After 24-hour AE services are withdrawn next week, the HSE plans to withdraw acute surgical services in July.

Dr Harty said: “The closure of casualty and surgery is the start of the long goodbye for Ennis as an acute hospital. We don’t believe that Limerick Regional Hospital has the capacity to cope with the extra workload. Last Monday, there were 18 patients on trolleys in Limerick and yesterday 17 patients on trolleys. How many more will there be when the 24-hour services are closed in Ennis and Nenagh?”

Dr Harty added: “There is clear evidence that Limerick is completely unprepared to cope with the transformation process in terms of bed numbers, staff and resources.”

Consultant geriatrician at Nenagh general Dr Christine O’Malley told the protesters that Ennis and Nenagh hospitals will be reduced to nursing homes and clinics through the HSE proposals next year. Dr O’Malley said that from next Monday, the HSE “is going to lock” Ennis hospital by night.

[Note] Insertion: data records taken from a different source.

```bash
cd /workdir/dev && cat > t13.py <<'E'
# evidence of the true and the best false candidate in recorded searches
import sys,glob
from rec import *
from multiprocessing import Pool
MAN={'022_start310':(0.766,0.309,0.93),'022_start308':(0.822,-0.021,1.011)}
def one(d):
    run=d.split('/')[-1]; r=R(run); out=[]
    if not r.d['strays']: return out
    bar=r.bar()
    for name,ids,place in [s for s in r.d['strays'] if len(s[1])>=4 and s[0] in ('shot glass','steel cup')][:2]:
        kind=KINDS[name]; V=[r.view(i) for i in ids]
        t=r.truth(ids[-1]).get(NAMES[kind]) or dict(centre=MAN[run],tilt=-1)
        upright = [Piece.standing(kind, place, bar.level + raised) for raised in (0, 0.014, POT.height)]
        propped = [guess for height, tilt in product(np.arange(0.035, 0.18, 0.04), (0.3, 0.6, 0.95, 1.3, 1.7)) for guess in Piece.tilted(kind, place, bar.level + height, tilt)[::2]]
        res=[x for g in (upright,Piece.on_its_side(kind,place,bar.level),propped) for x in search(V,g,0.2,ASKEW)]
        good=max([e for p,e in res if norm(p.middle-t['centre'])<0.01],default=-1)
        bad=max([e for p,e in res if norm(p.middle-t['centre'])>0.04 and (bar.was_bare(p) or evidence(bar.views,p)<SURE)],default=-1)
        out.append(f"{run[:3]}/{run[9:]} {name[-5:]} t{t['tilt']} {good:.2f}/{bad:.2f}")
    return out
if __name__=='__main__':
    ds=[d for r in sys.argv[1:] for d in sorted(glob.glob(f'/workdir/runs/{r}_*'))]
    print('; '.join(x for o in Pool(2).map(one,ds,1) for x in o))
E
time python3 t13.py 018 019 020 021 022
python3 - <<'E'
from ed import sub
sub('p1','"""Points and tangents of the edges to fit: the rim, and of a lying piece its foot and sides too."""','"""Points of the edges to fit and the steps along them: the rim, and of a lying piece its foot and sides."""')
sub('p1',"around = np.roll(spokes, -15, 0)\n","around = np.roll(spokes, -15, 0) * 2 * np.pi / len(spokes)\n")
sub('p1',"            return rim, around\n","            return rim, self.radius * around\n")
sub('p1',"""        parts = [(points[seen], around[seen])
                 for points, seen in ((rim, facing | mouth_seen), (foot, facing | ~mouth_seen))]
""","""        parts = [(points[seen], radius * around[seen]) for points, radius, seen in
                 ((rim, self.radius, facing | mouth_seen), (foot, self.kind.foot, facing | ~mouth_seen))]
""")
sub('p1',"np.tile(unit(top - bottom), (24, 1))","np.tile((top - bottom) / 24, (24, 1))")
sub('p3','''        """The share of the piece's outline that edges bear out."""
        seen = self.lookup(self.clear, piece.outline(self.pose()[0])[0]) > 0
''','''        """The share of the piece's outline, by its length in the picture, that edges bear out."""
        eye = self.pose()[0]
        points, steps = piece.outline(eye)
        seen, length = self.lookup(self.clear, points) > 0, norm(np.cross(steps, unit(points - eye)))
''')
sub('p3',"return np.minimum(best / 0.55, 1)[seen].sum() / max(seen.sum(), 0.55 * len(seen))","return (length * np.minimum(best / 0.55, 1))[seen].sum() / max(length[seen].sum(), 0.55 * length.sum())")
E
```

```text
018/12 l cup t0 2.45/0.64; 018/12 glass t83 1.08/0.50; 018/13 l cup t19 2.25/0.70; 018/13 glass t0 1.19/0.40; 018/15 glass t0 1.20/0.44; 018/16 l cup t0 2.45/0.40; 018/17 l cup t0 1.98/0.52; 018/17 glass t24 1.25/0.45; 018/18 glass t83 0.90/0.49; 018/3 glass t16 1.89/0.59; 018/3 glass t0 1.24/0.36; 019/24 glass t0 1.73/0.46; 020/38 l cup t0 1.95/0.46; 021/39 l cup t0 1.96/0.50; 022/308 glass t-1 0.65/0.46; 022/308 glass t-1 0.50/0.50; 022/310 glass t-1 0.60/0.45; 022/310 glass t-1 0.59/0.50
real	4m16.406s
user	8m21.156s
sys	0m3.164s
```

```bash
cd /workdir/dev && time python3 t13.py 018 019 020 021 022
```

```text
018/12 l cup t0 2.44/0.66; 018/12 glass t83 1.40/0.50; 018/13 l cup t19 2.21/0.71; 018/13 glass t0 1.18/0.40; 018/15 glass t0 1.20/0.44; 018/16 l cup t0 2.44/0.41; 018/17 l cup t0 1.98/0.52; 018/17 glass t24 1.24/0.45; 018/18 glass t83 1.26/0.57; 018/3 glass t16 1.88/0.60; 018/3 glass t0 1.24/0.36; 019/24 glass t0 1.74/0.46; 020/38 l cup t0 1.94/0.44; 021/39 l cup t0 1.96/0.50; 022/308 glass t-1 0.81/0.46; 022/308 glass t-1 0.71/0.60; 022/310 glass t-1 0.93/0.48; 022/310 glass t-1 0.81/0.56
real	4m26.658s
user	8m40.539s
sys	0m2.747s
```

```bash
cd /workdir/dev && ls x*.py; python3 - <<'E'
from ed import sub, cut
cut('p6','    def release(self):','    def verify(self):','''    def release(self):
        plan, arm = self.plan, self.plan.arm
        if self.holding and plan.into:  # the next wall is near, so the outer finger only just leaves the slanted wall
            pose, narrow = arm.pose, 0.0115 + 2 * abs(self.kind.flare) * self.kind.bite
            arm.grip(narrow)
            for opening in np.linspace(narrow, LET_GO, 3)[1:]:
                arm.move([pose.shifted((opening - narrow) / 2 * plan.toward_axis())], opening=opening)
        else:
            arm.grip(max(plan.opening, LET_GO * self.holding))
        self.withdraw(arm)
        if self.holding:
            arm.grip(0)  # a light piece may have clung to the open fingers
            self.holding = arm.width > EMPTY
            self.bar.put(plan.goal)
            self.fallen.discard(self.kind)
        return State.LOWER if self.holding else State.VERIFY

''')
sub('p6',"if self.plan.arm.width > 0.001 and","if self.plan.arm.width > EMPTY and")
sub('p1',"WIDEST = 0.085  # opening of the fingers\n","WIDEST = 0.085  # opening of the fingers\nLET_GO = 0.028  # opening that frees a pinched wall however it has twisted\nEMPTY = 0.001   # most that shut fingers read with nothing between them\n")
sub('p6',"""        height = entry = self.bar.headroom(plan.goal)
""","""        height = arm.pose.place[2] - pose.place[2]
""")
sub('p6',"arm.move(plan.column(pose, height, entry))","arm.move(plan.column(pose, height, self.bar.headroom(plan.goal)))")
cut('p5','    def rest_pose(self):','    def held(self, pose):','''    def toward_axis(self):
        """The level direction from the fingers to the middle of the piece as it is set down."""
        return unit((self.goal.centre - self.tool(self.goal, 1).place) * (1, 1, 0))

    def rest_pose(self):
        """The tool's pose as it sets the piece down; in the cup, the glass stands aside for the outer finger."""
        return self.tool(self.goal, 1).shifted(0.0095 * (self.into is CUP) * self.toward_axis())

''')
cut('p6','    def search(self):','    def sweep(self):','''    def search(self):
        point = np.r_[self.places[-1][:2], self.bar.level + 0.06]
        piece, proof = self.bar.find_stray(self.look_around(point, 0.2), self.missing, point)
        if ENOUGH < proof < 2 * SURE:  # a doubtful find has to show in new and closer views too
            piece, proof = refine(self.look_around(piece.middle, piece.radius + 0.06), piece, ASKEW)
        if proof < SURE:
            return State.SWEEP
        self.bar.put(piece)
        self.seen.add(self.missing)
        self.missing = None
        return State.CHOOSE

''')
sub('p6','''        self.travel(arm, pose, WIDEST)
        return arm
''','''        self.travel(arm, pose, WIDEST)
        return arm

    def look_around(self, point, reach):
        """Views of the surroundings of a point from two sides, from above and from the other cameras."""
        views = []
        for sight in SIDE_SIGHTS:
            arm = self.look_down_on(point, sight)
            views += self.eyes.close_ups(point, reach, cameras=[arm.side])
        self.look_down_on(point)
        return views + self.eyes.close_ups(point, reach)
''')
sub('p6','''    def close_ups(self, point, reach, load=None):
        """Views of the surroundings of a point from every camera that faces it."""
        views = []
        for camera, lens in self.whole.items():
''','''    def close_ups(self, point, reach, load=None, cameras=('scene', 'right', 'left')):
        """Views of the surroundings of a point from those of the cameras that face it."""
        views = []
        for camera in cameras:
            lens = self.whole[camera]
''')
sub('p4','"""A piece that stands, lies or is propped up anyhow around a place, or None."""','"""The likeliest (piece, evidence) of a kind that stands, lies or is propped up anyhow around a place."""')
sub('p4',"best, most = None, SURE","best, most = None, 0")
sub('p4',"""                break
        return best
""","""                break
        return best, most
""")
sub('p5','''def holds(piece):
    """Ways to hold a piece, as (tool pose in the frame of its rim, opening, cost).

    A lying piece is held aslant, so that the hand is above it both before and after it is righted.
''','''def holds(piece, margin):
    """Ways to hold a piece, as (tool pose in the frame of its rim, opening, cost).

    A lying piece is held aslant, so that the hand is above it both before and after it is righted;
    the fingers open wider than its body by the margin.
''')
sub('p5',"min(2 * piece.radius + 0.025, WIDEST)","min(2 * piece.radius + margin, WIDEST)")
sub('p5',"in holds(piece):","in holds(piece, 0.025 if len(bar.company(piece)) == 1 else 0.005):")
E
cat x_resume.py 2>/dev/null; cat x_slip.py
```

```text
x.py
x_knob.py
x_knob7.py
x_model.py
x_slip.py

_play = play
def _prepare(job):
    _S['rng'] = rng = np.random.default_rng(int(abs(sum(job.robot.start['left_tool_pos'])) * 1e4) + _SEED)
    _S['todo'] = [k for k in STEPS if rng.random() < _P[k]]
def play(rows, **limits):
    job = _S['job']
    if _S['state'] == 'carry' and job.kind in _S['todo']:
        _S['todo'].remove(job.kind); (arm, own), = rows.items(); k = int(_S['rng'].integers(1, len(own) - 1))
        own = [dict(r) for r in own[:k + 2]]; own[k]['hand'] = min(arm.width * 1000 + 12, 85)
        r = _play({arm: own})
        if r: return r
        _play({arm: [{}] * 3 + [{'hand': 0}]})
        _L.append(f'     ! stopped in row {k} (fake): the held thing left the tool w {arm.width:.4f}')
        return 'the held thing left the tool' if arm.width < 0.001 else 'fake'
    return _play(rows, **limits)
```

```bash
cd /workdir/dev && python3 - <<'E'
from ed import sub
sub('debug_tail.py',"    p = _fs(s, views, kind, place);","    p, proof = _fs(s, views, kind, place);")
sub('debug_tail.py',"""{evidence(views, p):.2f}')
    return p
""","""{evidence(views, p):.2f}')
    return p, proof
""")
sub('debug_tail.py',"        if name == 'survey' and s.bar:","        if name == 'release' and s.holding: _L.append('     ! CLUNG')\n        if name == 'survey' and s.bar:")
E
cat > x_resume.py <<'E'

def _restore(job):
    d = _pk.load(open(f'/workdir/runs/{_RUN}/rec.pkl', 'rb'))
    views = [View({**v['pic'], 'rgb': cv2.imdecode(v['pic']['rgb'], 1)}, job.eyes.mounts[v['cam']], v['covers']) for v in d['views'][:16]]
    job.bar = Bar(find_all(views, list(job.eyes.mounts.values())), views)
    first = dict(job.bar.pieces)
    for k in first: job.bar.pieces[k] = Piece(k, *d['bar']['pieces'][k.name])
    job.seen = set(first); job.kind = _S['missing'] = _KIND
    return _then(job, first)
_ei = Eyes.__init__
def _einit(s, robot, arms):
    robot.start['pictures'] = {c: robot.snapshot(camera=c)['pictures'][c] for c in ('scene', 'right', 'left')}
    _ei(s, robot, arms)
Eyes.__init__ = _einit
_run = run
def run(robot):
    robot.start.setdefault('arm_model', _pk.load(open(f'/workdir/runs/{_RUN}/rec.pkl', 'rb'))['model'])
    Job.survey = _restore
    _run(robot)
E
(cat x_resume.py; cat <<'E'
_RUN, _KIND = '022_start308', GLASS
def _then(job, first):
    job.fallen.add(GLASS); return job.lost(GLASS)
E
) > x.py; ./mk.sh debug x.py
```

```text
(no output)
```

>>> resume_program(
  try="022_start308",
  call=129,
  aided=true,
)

She said that the public has been deliberately deceived by the HSE, pointing out that the real night-time attendance of patients at Ennis hospital is 5,500 and at Nenagh hospital 4,000.

Dr O’Malley said: “I know it is not going to work, it can’t work. They haven’t got the ambulances, they don’t have the beds in Limerick. They are going to take your doctors away and leave nothing behind here and they don’t want you in Limerick. I’m sorry. I don’t know what to say to you. It can’t work, it is not going to work, they are going to do it anyway.”